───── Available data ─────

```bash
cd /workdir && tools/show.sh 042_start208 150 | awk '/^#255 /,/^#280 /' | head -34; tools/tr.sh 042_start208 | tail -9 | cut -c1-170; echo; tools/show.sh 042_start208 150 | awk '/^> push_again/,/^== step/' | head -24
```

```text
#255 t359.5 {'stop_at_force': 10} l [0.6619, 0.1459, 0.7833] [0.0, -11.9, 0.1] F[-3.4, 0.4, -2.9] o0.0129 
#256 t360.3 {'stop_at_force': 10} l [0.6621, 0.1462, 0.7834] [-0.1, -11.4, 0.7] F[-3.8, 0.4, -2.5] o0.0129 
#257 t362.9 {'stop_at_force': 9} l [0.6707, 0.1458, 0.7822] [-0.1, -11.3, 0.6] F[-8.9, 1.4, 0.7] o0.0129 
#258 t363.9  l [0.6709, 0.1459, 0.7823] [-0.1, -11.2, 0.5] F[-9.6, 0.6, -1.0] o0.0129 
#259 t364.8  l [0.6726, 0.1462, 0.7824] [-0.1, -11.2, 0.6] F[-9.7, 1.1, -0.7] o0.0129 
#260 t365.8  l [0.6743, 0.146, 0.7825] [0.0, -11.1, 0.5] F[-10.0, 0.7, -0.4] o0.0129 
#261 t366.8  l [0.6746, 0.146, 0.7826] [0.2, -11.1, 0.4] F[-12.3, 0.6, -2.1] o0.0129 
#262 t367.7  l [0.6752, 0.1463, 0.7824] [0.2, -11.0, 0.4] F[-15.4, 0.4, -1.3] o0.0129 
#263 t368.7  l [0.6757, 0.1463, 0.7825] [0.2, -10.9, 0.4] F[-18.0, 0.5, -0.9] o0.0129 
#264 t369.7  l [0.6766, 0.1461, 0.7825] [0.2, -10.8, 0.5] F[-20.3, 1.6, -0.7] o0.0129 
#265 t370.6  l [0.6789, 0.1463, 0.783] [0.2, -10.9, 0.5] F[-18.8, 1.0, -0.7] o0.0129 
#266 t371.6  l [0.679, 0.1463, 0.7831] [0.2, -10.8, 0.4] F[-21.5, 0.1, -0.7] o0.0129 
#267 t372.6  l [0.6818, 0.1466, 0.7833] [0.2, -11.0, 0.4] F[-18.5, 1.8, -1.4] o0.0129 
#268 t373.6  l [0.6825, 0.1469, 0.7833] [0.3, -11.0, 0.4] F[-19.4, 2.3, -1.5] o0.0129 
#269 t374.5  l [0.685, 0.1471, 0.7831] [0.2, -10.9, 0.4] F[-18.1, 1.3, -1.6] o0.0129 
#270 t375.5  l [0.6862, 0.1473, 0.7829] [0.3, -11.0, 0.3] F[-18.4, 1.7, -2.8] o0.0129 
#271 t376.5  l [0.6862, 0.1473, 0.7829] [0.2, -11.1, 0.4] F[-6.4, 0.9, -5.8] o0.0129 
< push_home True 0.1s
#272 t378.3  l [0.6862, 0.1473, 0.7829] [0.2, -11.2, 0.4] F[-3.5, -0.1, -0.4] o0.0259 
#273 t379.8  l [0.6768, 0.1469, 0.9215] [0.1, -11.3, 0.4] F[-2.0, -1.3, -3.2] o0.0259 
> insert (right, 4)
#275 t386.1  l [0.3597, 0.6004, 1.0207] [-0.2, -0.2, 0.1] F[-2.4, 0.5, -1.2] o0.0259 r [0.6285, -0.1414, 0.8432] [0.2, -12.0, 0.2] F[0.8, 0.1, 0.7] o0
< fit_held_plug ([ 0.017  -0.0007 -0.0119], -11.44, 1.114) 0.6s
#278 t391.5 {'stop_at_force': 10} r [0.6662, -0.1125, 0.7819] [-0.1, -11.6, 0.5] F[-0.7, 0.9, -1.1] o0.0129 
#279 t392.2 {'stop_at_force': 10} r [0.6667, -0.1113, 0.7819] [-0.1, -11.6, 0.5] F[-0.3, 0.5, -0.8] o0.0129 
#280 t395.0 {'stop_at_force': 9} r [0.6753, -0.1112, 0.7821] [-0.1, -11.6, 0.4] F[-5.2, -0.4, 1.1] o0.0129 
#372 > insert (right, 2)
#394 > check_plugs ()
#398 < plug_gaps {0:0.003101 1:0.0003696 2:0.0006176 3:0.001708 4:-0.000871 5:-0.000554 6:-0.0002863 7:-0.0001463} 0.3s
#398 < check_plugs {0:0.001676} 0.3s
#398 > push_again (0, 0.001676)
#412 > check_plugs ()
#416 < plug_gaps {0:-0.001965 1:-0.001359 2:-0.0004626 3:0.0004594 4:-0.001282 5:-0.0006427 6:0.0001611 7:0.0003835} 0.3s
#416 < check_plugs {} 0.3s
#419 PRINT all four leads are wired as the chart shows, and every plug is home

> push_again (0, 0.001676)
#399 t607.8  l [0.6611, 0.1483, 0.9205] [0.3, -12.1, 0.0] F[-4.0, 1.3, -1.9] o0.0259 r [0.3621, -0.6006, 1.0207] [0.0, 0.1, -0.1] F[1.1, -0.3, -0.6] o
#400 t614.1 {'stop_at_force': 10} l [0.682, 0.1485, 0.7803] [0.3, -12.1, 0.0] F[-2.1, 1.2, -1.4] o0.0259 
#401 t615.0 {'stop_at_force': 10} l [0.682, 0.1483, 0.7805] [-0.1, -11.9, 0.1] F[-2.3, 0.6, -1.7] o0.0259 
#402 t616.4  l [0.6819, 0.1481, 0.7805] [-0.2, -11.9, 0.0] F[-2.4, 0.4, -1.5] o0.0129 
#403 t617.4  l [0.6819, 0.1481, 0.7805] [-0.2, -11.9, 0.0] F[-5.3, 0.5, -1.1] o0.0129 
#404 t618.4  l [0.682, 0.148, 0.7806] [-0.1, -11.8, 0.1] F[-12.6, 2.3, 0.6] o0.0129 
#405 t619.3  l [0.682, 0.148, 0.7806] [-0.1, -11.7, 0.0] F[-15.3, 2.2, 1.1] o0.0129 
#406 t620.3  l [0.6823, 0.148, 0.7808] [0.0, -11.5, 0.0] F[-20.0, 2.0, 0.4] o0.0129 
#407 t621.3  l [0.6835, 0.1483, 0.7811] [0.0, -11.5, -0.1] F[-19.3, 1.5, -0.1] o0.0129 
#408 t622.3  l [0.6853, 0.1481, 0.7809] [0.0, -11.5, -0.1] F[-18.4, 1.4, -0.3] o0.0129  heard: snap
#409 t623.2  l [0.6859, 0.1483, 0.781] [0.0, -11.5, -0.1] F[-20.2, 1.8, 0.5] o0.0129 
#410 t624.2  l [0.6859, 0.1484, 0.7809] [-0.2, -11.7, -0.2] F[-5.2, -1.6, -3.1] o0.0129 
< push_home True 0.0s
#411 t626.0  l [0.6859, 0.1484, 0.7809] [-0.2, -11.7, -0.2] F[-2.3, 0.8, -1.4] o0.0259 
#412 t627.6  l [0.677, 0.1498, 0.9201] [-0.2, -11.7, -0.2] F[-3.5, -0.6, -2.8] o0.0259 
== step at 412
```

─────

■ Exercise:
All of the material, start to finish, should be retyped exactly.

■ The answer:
```bash
cd /workdir && tools/show.sh 042_start208 150 | awk '/^#255 /,/^#280 /' | head -34; tools/tr.sh 042_start208 | tail -9 | cut -c1-170; echo; tools/show.sh 042_start208 150 | awk '/^> push_again/,/^== step/' | head -24
```

```text
#255 t359.5 {'stop_at_force': 10} l [0.6619, 0.1459, 0.7833] [0.0, -11.9, 0.1] F[-3.4, 0.4, -2.9] o0.0129 
#256 t360.3 {'stop_at_force': 10} l [0.6621, 0.1462, 0.7834] [-0.1, -11.4, 0.7] F[-3.8, 0.4, -2.5] o0.0129 
#257 t362.9 {'stop_at_force': 9} l [0.6707, 0.1458, 0.7822] [-0.1, -11.3, 0.6] F[-8.9, 1.4, 0.7] o0.0129 
#258 t363.9  l [0.6709, 0.1459, 0.7823] [-0.1, -11.2, 0.5] F[-9.6, 0.6, -1.0] o0.0129 
#259 t364.8  l [0.6726, 0.1462, 0.7824] [-0.1, -11.2, 0.6] F[-9.7, 1.1, -0.7] o0.0129 
#260 t365.8  l [0.6743, 0.146, 0.7825] [0.0, -11.1, 0.5] F[-10.0, 0.7, -0.4] o0.0129 
#261 t366.8  l [0.6746, 0.146, 0.7826] [0.2, -11.1, 0.4] F[-12.3, 0.6, -2.1] o0.0129 
#262 t367.7  l [0.6752, 0.1463, 0.7824] [0.2, -11.0, 0.4] F[-15.4, 0.4, -1.3] o0.0129 
#263 t368.7  l [0.6757, 0.1463, 0.7825] [0.2, -10.9, 0.4] F[-18.0, 0.5, -0.9] o0.0129 
#264 t369.7  l [0.6766, 0.1461, 0.7825] [0.2, -10.8, 0.5] F[-20.3, 1.6, -0.7] o0.0129 
#265 t370.6  l [0.6789, 0.1463, 0.783] [0.2, -10.9, 0.5] F[-18.8, 1.0, -0.7] o0.0129 
#266 t371.6  l [0.679, 0.1463, 0.7831] [0.2, -10.8, 0.4] F[-21.5, 0.1, -0.7] o0.0129 
#267 t372.6  l [0.6818, 0.1466, 0.7833] [0.2, -11.0, 0.4] F[-18.5, 1.8, -1.4] o0.0129 
#268 t373.6  l [0.6825, 0.1469, 0.7833] [0.3, -11.0, 0.4] F[-19.4, 2.3, -1.5] o0.0129 
#269 t374.5  l [0.685, 0.1471, 0.7831] [0.2, -10.9, 0.4] F[-18.1, 1.3, -1.6] o0.0129 
#270 t375.5  l [0.6862, 0.1473, 0.7829] [0.3, -11.0, 0.3] F[-18.4, 1.7, -2.8] o0.0129 
#271 t376.5  l [0.6862, 0.1473, 0.7829] [0.2, -11.1, 0.4] F[-6.4, 0.9, -5.8] o0.0129 
< push_home True 0.1s
#272 t378.3  l [0.6862, 0.1473, 0.7829] [0.2, -11.2, 0.4] F[-3.5, -0.1, -0.4] o0.0259 
#273 t379.8  l [0.6768, 0.1469, 0.9215] [0.1, -11.3, 0.4] F[-2.0, -1.3, -3.2] o0.0259 
> insert (right, 4)
#275 t386.1  l [0.3597, 0.6004, 1.0207] [-0.2, -0.2, 0.1] F[-2.4, 0.5, -1.2] o0.0259 r [0.6285, -0.1414, 0.8432] [0.2, -12.0, 0.2] F[0.8, 0.1, 0.7] o0
< fit_held_plug ([ 0.017  -0.0007 -0.0119], -11.44, 1.114) 0.6s
#278 t391.5 {'stop_at_force': 10} r [0.6662, -0.1125, 0.7819] [-0.1, -11.6, 0.5] F[-0.7, 0.9, -1.1] o0.0129 
#279 t392.2 {'stop_at_force': 10} r [0.6667, -0.1113, 0.7819] [-0.1, -11.6, 0.5] F[-0.3, 0.5, -0.8] o0.0129 
#280 t395.0 {'stop_at_force': 9} r [0.6753, -0.1112, 0.7821] [-0.1, -11.6, 0.4] F[-5.2, -0.4, 1.1] o0.0129 
#372 > insert (right, 2)
#394 > check_plugs ()
#398 < plug_gaps {0:0.003101 1:0.0003696 2:0.0006176 3:0.001708 4:-0.000871 5:-0.000554 6:-0.0002863 7:-0.0001463} 0.3s
#398 < check_plugs {0:0.001676} 0.3s
#398 > push_again (0, 0.001676)
#412 > check_plugs ()
#416 < plug_gaps {0:-0.001965 1:-0.001359 2:-0.0004626 3:0.0004594 4:-0.001282 5:-0.0006427 6:0.0001611 7:0.0003835} 0.3s
#416 < check_plugs {} 0.3s
#419 PRINT all four leads are wired as the chart shows, and every plug is home

> push_again (0, 0.001676)
#399 t607.8  l [0.6611, 0.1483, 0.9205] [0.3, -12.1, 0.0] F[-4.0, 1.3, -1.9] o0.0259 r [0.3621, -0.6006, 1.0207] [0.0, 0.1, -0.1] F[1.1, -0.3, -0.6] o
#400 t614.1 {'stop_at_force': 10} l [0.682, 0.1485, 0.7803] [0.3, -12.1, 0.0] F[-2.1, 1.2, -1.4] o0.0259 
#401 t615.0 {'stop_at_force': 10} l [0.682, 0.1483, 0.7805] [-0.1, -11.9, 0.1] F[-2.3, 0.6, -1.7] o0.0259 
#402 t616.4  l [0.6819, 0.1481, 0.7805] [-0.2, -11.9, 0.0] F[-2.4, 0.4, -1.5] o0.0129 
#403 t617.4  l [0.6819, 0.1481, 0.7805] [-0.2, -11.9, 0.0] F[-5.3, 0.5, -1.1] o0.0129 
#404 t618.4  l [0.682, 0.148, 0.7806] [-0.1, -11.8, 0.1] F[-12.6, 2.3, 0.6] o0.0129 
#405 t619.3  l [0.682, 0.148, 0.7806] [-0.1, -11.7, 0.0] F[-15.3, 2.2, 1.1] o0.0129 
#406 t620.3  l [0.6823, 0.148, 0.7808] [0.0, -11.5, 0.0] F[-20.0, 2.0, 0.4] o0.0129 
#407 t621.3  l [0.6835, 0.1483, 0.7811] [0.0, -11.5, -0.1] F[-19.3, 1.5, -0.1] o0.0129 
#408 t622.3  l [0.6853, 0.1481, 0.7809] [0.0, -11.5, -0.1] F[-18.4, 1.4, -0.3] o0.0129  heard: snap
#409 t623.2  l [0.6859, 0.1483, 0.781] [0.0, -11.5, -0.1] F[-20.2, 1.8, 0.5] o0.0129 
#410 t624.2  l [0.6859, 0.1484, 0.7809] [-0.2, -11.7, -0.2] F[-5.2, -1.6, -3.1] o0.0129 
< push_home True 0.0s
#411 t626.0  l [0.6859, 0.1484, 0.7809] [-0.2, -11.7, -0.2] F[-2.3, 0.8, -1.4] o0.0259 
#412 t627.6  l [0.677, 0.1498, 0.9201] [-0.2, -11.7, -0.2] F[-3.5, -0.6, -2.8] o0.0259 
== step at 412
```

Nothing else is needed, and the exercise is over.